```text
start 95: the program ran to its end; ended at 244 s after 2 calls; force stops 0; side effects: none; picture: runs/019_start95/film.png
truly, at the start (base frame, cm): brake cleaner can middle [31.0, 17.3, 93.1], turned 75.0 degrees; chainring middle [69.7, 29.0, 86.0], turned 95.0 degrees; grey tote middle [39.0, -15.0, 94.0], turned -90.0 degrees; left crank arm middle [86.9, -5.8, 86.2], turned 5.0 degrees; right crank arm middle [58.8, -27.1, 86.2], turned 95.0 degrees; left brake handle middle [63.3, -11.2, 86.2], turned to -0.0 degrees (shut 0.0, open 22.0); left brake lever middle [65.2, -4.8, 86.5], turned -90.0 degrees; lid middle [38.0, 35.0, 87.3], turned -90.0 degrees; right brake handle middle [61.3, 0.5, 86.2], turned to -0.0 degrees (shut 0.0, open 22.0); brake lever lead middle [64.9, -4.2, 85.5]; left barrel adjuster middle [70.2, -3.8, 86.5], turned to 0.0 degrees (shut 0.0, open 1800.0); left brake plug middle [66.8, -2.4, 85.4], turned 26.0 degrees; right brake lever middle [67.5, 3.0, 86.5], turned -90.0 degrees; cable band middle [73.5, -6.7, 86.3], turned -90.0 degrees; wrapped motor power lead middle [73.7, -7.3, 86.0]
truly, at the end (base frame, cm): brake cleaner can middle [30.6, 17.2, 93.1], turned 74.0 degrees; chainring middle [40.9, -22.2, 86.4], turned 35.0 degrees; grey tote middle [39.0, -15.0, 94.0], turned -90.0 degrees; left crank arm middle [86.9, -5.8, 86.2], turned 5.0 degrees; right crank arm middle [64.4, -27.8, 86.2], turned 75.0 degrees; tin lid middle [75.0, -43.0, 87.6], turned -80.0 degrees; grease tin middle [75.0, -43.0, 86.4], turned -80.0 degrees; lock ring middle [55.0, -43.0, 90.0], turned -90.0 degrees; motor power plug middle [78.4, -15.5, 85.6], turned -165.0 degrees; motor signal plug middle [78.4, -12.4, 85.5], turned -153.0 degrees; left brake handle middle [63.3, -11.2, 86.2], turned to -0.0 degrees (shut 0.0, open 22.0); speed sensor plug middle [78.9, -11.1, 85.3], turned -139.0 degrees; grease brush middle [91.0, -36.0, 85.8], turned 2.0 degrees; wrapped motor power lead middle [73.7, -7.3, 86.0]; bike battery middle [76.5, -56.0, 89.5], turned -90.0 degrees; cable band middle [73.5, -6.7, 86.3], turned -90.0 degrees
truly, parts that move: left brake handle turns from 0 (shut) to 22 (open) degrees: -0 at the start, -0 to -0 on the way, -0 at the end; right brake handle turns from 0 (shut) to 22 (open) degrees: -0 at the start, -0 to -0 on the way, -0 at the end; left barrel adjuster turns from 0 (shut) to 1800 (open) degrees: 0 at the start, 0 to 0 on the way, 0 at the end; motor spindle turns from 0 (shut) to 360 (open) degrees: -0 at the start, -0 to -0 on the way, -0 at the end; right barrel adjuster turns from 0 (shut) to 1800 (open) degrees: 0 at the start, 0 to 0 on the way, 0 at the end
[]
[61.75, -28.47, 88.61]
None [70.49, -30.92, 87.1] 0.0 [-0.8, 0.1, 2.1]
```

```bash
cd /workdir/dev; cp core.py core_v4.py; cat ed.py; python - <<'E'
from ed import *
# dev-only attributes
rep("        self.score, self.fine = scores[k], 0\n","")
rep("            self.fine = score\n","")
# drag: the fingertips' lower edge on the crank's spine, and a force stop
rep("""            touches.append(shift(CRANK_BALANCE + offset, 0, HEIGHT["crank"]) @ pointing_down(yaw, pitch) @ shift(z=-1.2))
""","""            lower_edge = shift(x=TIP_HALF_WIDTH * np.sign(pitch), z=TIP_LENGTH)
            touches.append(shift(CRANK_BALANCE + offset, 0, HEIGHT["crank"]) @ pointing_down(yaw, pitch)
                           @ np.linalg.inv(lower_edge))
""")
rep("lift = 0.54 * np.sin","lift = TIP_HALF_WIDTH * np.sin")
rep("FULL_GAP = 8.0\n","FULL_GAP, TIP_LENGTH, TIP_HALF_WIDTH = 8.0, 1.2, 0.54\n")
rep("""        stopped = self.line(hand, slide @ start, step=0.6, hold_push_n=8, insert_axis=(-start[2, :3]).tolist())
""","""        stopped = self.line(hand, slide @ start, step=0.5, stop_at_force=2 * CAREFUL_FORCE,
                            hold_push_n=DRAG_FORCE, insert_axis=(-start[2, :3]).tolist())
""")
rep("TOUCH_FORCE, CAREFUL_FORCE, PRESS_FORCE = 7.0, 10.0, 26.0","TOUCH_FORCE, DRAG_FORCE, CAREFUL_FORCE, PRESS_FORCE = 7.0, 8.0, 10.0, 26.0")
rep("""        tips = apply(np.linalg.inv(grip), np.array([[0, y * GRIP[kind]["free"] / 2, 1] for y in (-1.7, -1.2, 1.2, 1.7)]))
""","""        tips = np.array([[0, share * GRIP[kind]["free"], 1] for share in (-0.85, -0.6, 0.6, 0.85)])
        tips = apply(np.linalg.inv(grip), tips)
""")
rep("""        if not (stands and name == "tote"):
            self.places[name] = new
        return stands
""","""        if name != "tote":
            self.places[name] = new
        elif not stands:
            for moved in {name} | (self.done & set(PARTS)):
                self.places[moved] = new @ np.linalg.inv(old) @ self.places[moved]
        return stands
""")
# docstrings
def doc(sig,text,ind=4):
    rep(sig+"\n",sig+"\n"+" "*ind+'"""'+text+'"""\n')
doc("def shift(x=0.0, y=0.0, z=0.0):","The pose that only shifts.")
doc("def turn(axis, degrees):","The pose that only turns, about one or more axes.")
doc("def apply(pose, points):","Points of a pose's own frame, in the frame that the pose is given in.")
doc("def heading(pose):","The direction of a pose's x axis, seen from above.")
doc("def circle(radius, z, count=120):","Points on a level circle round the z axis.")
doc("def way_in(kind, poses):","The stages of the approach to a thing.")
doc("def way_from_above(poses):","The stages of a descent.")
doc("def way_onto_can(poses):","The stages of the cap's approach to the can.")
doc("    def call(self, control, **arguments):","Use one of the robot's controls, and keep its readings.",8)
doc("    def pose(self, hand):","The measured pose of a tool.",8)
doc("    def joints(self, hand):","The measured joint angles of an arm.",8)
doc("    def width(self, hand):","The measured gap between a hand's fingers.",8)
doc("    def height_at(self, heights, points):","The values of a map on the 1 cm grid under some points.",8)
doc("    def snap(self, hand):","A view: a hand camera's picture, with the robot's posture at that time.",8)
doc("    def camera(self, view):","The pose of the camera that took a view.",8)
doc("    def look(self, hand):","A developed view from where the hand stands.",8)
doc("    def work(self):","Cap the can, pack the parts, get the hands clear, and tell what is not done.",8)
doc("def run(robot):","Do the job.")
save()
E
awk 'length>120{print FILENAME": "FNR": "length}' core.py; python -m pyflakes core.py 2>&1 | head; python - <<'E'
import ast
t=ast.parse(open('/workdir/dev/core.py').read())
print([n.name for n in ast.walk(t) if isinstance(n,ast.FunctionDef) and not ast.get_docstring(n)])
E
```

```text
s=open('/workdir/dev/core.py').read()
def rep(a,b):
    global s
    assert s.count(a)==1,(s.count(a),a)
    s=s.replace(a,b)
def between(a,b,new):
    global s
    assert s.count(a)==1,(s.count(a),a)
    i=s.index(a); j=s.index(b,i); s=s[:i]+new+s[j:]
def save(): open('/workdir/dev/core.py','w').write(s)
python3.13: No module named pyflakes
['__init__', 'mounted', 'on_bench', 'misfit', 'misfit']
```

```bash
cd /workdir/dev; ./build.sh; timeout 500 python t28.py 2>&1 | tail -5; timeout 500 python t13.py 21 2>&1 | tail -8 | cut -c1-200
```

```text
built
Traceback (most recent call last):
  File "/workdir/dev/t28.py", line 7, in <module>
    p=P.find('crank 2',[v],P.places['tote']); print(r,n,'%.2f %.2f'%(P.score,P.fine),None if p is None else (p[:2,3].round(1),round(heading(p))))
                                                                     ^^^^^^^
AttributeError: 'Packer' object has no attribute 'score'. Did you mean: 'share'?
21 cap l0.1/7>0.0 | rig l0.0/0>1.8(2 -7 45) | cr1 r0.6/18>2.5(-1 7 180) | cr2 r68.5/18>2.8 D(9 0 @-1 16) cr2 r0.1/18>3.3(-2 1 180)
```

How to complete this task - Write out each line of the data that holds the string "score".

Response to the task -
rep("        self.score, self.fine = scores[k], 0\n","")
rep("            self.fine = score\n","")
    p=P.find('crank 2',[v],P.places['tote']); print(r,n,'%.2f %.2f'%(P.score,P.fine),None if p is None else (p[:2,3].round(1),round(heading(p))))
AttributeError: 'Packer' object has no attribute 'score'. Did you mean: 'share'?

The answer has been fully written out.